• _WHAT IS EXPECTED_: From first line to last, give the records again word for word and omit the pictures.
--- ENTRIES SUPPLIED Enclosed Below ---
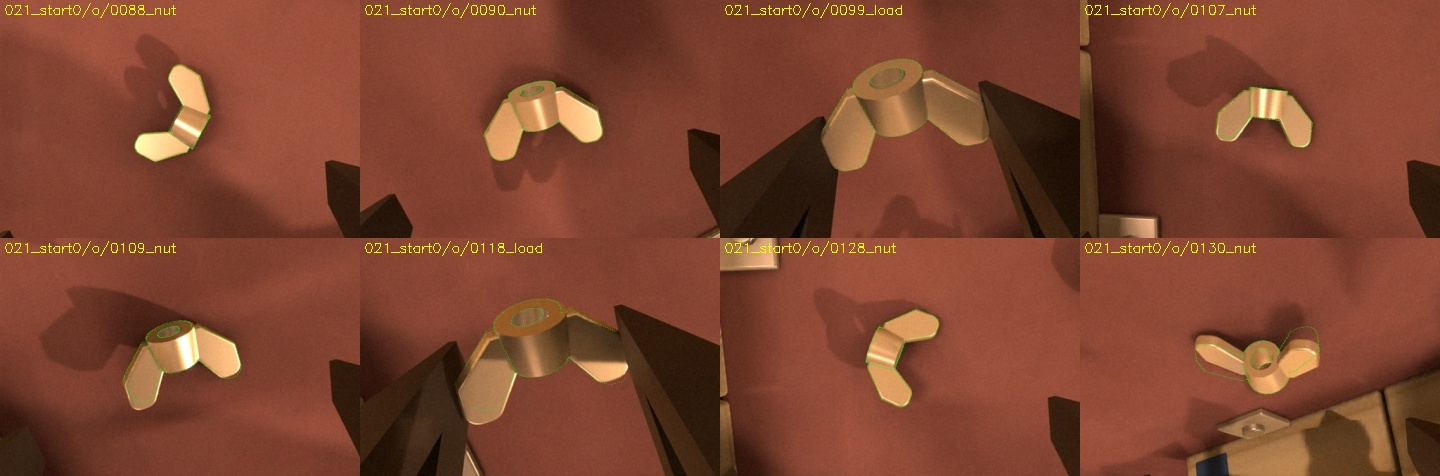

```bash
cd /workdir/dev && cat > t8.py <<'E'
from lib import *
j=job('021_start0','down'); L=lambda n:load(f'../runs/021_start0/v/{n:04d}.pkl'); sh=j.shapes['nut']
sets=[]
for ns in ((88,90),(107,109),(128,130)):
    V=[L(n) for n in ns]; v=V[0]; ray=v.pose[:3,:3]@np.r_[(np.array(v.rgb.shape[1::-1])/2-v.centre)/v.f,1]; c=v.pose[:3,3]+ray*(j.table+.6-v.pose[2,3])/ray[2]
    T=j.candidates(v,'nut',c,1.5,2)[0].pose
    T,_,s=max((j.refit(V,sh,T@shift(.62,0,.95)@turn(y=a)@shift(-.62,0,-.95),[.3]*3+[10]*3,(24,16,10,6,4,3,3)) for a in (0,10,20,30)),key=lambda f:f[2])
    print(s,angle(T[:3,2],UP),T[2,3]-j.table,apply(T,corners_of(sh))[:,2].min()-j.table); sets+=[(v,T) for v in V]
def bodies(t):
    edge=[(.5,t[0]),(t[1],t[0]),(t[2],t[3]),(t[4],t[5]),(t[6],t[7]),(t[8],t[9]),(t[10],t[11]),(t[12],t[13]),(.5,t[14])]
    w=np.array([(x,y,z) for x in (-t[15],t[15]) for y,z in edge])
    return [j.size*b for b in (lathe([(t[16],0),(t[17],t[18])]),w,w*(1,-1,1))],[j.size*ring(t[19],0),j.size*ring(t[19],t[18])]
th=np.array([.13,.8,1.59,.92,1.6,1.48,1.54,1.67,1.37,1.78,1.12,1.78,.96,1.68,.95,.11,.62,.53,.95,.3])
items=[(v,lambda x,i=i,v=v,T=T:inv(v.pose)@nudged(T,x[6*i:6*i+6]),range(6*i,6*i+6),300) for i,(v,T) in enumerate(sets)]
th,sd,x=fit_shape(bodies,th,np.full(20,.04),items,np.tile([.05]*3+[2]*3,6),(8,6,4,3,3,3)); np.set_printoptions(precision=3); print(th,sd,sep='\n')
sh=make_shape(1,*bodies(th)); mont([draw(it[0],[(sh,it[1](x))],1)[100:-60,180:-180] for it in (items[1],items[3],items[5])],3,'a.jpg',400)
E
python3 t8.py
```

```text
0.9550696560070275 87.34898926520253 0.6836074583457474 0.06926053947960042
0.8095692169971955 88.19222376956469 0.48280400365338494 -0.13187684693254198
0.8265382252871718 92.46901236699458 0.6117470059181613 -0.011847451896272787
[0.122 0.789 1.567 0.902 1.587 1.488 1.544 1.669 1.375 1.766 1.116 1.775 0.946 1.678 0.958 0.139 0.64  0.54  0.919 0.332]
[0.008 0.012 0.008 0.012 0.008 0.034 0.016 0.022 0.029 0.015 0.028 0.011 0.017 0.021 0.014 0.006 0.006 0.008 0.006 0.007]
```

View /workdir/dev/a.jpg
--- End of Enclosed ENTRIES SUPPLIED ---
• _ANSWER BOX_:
```bash
cd /workdir/dev && cat > t8.py <<'E'
from lib import *
j=job('021_start0','down'); L=lambda n:load(f'../runs/021_start0/v/{n:04d}.pkl'); sh=j.shapes['nut']
sets=[]
for ns in ((88,90),(107,109),(128,130)):
    V=[L(n) for n in ns]; v=V[0]; ray=v.pose[:3,:3]@np.r_[(np.array(v.rgb.shape[1::-1])/2-v.centre)/v.f,1]; c=v.pose[:3,3]+ray*(j.table+.6-v.pose[2,3])/ray[2]
    T=j.candidates(v,'nut',c,1.5,2)[0].pose
    T,_,s=max((j.refit(V,sh,T@shift(.62,0,.95)@turn(y=a)@shift(-.62,0,-.95),[.3]*3+[10]*3,(24,16,10,6,4,3,3)) for a in (0,10,20,30)),key=lambda f:f[2])
    print(s,angle(T[:3,2],UP),T[2,3]-j.table,apply(T,corners_of(sh))[:,2].min()-j.table); sets+=[(v,T) for v in V]
def bodies(t):
    edge=[(.5,t[0]),(t[1],t[0]),(t[2],t[3]),(t[4],t[5]),(t[6],t[7]),(t[8],t[9]),(t[10],t[11]),(t[12],t[13]),(.5,t[14])]
    w=np.array([(x,y,z) for x in (-t[15],t[15]) for y,z in edge])
    return [j.size*b for b in (lathe([(t[16],0),(t[17],t[18])]),w,w*(1,-1,1))],[j.size*ring(t[19],0),j.size*ring(t[19],t[18])]
th=np.array([.13,.8,1.59,.92,1.6,1.48,1.54,1.67,1.37,1.78,1.12,1.78,.96,1.68,.95,.11,.62,.53,.95,.3])
items=[(v,lambda x,i=i,v=v,T=T:inv(v.pose)@nudged(T,x[6*i:6*i+6]),range(6*i,6*i+6),300) for i,(v,T) in enumerate(sets)]
th,sd,x=fit_shape(bodies,th,np.full(20,.04),items,np.tile([.05]*3+[2]*3,6),(8,6,4,3,3,3)); np.set_printoptions(precision=3); print(th,sd,sep='\n')
sh=make_shape(1,*bodies(th)); mont([draw(it[0],[(sh,it[1](x))],1)[100:-60,180:-180] for it in (items[1],items[3],items[5])],3,'a.jpg',400)
E
python3 t8.py
```

```text
0.9550696560070275 87.34898926520253 0.6836074583457474 0.06926053947960042
0.8095692169971955 88.19222376956469 0.48280400365338494 -0.13187684693254198
0.8265382252871718 92.46901236699458 0.6117470059181613 -0.011847451896272787
[0.122 0.789 1.567 0.902 1.587 1.488 1.544 1.669 1.375 1.766 1.116 1.775 0.946 1.678 0.958 0.139 0.64  0.54  0.919 0.332]
[0.008 0.012 0.008 0.012 0.008 0.034 0.016 0.022 0.029 0.015 0.028 0.011 0.017 0.021 0.014 0.006 0.006 0.008 0.006 0.007]
```

View /workdir/dev/a.jpg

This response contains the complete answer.